A escola, segundo Coutinho, é mais um ambiente que deve servir de exemplo para a criança. Poderia mostrar à garotada que é necessário cuidar desde cedo da ali mentação. O ideal seria que as cantinas tivessem menos alimentos do tipo salgadinho e chocolate e oferecessem mais pães integrais e sucos naturais, entre outras coisas. A boa notícia é que alguns estabelecimentos já estão nessa trilha. Em janeiro, as refeições do colégio Dante Alighieri, de São Paulo, por exemplo, ganharam o selo do Funcor. “O objetivo é começar cedo a prevenção de problemas cardíacos e outras doenças ligadas à alimentação”, explica Martha Paschoa, nutricionista do colégio. Há mais escolas laureadas com o selo.
Em Brasília, há outra iniciativa para alterar o ambiente sempre tentador das cantinas de escola. Um programa da Universidade de Brasília faz sucesso ao envolver os professores da rede pública nessa batalha e investir em linguagem acessível aos pequenos. O projeto consiste em avaliar o peso de alunos do ensino fundamental e ensiná-los a comer direito por meio de palestras animadas com brinquedos como quebra-cabeça e dominó. Os especialistas orientam os professores para levar o trabalho adiante durante o ano, com ajuda de atividades como gincanas. “A escola é o melhor local para promover a alimentação saudável. Os pais também participam e o filho transmite em casa o que aprendeu”, diz Patrícia Martins, uma das responsáveis pelo projeto. De acordo com a nutricionista, é nessa etapa da vida que os hábitos são formados. “Uma criança obesa tem 70% de chances de continuar nessa situação quando chegar à fase adulta”, diz. Até agora, 170 escolas aderiram ao programa.

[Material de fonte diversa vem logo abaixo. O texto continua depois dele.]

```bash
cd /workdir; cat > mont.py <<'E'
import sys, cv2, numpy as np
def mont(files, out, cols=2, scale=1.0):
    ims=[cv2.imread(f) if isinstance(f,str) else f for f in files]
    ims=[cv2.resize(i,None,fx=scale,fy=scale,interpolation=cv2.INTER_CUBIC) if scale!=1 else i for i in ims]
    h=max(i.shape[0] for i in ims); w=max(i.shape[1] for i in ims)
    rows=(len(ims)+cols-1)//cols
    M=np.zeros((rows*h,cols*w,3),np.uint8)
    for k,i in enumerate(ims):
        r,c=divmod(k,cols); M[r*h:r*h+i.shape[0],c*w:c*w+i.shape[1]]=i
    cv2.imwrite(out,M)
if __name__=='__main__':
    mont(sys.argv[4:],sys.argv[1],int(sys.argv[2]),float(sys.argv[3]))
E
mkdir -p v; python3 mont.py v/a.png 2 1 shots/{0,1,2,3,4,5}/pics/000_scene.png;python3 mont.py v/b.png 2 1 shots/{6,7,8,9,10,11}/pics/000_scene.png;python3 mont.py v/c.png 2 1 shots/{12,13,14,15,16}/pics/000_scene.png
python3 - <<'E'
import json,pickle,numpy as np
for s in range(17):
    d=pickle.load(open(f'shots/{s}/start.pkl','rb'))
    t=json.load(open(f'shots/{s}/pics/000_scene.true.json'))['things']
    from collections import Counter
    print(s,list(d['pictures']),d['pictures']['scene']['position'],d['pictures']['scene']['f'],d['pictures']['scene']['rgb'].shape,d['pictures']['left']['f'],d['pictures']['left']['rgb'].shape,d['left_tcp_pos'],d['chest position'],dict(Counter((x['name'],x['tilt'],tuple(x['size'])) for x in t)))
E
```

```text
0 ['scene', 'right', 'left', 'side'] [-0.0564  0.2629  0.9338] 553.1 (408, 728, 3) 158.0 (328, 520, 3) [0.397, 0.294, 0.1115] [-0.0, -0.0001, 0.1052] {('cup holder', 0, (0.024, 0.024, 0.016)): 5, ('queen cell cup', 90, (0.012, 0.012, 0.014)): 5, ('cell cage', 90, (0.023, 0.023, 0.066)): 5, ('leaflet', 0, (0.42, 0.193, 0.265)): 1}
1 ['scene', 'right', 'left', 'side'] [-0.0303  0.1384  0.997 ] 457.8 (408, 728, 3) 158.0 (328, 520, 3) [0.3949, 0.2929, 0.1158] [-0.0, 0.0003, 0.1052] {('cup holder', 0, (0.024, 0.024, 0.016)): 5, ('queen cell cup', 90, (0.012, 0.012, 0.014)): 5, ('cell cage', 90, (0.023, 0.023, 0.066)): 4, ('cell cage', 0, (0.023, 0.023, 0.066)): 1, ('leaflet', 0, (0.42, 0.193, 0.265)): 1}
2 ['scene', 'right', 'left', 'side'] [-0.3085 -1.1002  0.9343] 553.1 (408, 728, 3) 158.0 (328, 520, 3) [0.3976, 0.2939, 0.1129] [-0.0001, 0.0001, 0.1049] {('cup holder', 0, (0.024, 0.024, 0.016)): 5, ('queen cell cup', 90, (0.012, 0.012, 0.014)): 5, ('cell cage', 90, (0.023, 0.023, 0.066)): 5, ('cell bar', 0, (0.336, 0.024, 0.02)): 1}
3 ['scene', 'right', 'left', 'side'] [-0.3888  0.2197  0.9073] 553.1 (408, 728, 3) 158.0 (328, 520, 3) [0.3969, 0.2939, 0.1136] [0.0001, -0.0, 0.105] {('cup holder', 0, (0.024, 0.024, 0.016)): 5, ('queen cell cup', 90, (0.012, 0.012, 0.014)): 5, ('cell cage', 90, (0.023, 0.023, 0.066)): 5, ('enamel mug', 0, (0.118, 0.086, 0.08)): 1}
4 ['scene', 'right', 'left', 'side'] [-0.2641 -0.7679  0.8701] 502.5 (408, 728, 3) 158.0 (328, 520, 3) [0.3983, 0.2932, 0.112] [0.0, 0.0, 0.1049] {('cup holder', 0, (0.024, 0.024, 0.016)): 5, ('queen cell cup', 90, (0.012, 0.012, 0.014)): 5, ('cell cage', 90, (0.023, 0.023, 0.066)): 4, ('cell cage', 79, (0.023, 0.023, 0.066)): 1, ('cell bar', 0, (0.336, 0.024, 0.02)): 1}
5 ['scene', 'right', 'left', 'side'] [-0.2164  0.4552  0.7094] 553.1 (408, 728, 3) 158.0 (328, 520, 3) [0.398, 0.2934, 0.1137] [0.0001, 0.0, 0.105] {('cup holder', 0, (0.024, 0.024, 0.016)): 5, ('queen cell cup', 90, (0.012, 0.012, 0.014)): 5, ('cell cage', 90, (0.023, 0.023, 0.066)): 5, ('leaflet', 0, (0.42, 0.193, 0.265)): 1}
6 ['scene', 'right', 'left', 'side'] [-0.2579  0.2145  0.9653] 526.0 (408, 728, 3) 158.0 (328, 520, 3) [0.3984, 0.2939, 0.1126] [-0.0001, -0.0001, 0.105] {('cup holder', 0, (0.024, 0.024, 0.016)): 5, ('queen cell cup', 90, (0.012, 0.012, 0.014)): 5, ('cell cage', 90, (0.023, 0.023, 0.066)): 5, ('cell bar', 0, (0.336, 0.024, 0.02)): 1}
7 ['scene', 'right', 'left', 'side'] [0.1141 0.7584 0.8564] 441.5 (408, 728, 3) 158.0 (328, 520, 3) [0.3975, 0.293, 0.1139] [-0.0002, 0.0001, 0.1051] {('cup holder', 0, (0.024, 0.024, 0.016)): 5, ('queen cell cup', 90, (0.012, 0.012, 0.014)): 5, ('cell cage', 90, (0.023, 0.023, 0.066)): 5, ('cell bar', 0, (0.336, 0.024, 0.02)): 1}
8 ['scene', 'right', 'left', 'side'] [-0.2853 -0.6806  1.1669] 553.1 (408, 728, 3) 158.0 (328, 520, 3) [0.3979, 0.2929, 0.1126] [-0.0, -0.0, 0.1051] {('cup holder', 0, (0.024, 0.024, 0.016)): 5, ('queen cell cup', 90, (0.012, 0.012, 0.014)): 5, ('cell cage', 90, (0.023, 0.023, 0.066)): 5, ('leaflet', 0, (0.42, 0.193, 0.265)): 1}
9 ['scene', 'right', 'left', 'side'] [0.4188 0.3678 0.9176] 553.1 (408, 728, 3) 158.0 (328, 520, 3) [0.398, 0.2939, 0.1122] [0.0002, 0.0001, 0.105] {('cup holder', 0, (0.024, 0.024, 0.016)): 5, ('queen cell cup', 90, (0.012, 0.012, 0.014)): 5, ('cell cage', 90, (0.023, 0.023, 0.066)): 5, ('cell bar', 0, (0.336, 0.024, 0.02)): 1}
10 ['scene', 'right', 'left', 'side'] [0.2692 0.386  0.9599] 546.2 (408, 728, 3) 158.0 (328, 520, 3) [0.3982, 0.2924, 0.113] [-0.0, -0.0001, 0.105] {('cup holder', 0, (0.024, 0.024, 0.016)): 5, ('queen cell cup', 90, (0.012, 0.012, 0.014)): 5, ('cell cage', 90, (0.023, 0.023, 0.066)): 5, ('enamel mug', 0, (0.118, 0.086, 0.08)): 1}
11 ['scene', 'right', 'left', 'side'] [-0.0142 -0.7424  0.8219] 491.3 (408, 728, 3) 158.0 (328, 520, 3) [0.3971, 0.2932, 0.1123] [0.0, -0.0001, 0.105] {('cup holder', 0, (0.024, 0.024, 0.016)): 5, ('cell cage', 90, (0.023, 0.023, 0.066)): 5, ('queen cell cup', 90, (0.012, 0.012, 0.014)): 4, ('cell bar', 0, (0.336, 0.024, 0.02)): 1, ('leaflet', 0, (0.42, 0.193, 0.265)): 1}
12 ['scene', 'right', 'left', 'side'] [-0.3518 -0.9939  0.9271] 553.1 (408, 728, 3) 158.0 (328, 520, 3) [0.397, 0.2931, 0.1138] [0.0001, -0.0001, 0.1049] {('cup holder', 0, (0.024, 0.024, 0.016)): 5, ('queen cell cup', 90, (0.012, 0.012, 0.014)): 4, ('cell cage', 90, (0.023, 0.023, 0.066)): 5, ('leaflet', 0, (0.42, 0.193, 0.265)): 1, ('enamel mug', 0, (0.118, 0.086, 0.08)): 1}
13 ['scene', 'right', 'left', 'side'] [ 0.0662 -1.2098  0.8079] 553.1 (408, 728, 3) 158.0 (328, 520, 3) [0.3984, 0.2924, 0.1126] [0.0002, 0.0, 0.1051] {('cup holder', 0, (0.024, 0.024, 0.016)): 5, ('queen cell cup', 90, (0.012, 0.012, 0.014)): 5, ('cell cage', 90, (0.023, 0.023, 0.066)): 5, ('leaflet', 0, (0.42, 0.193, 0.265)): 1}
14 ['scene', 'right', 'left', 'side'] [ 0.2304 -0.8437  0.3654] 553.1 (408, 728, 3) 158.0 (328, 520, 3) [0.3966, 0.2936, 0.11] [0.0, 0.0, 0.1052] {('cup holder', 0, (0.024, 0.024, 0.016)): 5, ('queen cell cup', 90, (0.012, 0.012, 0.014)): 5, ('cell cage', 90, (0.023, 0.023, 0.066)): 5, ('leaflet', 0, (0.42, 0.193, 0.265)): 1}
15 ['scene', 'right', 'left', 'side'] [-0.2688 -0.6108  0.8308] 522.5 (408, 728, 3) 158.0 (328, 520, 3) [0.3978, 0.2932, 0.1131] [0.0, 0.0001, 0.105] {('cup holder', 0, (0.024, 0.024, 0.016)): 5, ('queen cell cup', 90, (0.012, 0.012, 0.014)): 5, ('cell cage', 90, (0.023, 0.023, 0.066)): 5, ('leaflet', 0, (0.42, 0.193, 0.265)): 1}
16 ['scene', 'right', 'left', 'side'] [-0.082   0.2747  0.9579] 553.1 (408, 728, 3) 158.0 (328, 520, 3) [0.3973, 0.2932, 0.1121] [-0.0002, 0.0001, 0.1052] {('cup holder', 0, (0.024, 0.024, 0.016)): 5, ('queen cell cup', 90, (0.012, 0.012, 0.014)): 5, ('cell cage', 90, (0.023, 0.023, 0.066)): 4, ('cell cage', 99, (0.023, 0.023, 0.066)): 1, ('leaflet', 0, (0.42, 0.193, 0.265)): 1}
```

Além da casa e da escola, o local de trabalho também está na mira. É compreensível, já que se passa boa parte do tempo nesse ambiente, muitas vezes recorrendo aos serviços de entrega de refeições rápidas, devoradas em situações inadequadas (entre um telefonema e outro, por exemplo). Mas muitas empresas já contratam os serviços de nutricionistas para montar o restaurante dos empregados. O melhor seria que também organizassem palestras para ensinar os funcionários a fazer as escolhas certas e a exigir mais qualidade.
Há outro fator que chama a atenção dos especialistas devido a sua importância no combate à obesidade: o emocional. Cada vez mais, percebe-se que não adianta resistir às tentações e malhar se há dificuldades psicológicas por baixo do problema. Um exemplo é o paciente que perdeu peso mas fica inseguro com o novo corpo. Outro são os que comem para aliviar angústias. Nesses casos, há boas chances de o peso voltar a subir. “Não adianta mudar por fora sem transformar a estrutura interna”, diz o psiquiatra Kaufman. A batalha, como se vê, é complexa e vai além de trocar o bolo por uma fruta. Mas o maior conhecimento dos obstáculos aumenta a possibilidade de vitória.